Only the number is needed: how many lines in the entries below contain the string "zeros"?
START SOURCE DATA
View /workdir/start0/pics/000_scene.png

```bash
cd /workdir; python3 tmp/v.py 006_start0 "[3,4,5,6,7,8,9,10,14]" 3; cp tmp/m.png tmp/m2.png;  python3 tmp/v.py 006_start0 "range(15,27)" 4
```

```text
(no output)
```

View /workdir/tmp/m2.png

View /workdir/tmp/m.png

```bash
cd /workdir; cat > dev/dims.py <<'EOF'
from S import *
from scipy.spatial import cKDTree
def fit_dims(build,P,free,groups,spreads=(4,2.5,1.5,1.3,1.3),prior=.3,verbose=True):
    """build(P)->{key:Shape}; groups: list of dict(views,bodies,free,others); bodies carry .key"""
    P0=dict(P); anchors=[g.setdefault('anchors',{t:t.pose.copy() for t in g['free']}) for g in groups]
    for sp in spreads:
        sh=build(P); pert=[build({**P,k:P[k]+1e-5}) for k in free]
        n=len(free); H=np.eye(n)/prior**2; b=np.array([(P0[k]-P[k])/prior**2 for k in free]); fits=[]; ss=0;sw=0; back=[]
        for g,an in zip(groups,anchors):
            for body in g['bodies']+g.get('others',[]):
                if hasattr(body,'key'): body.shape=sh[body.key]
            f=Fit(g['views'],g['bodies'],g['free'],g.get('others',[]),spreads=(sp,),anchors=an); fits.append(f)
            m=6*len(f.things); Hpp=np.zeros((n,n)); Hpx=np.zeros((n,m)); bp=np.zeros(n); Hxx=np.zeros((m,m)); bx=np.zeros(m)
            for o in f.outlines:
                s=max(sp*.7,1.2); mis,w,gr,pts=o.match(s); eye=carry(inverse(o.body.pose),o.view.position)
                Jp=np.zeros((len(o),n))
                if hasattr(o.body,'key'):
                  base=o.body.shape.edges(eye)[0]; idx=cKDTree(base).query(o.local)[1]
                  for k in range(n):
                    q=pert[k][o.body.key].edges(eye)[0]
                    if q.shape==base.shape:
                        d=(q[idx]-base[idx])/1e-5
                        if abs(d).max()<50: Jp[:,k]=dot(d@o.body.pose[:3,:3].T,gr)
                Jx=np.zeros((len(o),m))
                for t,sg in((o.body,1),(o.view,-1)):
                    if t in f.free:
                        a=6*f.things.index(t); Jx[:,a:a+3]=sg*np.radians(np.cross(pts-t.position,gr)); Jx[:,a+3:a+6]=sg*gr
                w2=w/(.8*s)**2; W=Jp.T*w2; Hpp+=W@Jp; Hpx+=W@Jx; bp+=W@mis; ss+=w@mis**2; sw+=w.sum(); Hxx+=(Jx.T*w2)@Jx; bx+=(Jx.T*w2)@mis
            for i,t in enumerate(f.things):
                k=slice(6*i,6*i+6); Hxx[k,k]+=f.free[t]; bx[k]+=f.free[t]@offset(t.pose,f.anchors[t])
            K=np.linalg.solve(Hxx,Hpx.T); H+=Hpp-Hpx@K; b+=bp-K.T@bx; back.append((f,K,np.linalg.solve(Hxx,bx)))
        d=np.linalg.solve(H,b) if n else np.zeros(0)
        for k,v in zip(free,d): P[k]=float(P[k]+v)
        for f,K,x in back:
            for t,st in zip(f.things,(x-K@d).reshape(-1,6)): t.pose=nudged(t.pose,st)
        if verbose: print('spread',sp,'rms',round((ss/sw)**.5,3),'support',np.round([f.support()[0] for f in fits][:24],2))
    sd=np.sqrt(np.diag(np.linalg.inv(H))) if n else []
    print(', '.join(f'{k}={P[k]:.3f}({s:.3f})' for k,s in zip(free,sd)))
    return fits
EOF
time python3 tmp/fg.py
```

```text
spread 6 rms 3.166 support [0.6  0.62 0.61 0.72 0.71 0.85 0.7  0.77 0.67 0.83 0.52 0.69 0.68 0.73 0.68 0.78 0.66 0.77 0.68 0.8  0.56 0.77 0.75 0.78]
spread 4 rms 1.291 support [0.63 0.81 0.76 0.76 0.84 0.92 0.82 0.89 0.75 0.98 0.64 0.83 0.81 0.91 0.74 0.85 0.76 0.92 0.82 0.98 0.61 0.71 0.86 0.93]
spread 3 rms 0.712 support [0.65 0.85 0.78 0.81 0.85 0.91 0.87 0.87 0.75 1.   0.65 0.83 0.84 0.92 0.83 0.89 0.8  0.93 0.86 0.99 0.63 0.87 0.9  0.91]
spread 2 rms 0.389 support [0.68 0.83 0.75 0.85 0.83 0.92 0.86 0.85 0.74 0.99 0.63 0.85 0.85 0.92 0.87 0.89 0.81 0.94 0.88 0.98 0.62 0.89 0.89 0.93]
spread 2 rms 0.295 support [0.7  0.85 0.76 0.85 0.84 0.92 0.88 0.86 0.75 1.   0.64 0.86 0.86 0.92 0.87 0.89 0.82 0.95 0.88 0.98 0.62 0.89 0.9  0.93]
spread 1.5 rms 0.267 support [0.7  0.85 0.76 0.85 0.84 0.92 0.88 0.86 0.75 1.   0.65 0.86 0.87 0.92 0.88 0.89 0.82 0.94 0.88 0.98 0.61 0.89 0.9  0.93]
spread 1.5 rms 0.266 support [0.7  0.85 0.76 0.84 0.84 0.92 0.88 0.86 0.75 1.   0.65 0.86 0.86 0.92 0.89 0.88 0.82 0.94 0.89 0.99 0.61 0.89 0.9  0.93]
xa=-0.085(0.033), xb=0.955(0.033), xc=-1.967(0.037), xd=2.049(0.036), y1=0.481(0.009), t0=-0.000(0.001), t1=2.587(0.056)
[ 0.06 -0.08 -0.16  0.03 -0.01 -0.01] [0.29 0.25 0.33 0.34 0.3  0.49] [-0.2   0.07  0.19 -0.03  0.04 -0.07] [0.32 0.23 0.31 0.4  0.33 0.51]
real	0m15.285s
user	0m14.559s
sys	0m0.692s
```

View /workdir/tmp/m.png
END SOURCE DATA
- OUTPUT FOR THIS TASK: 4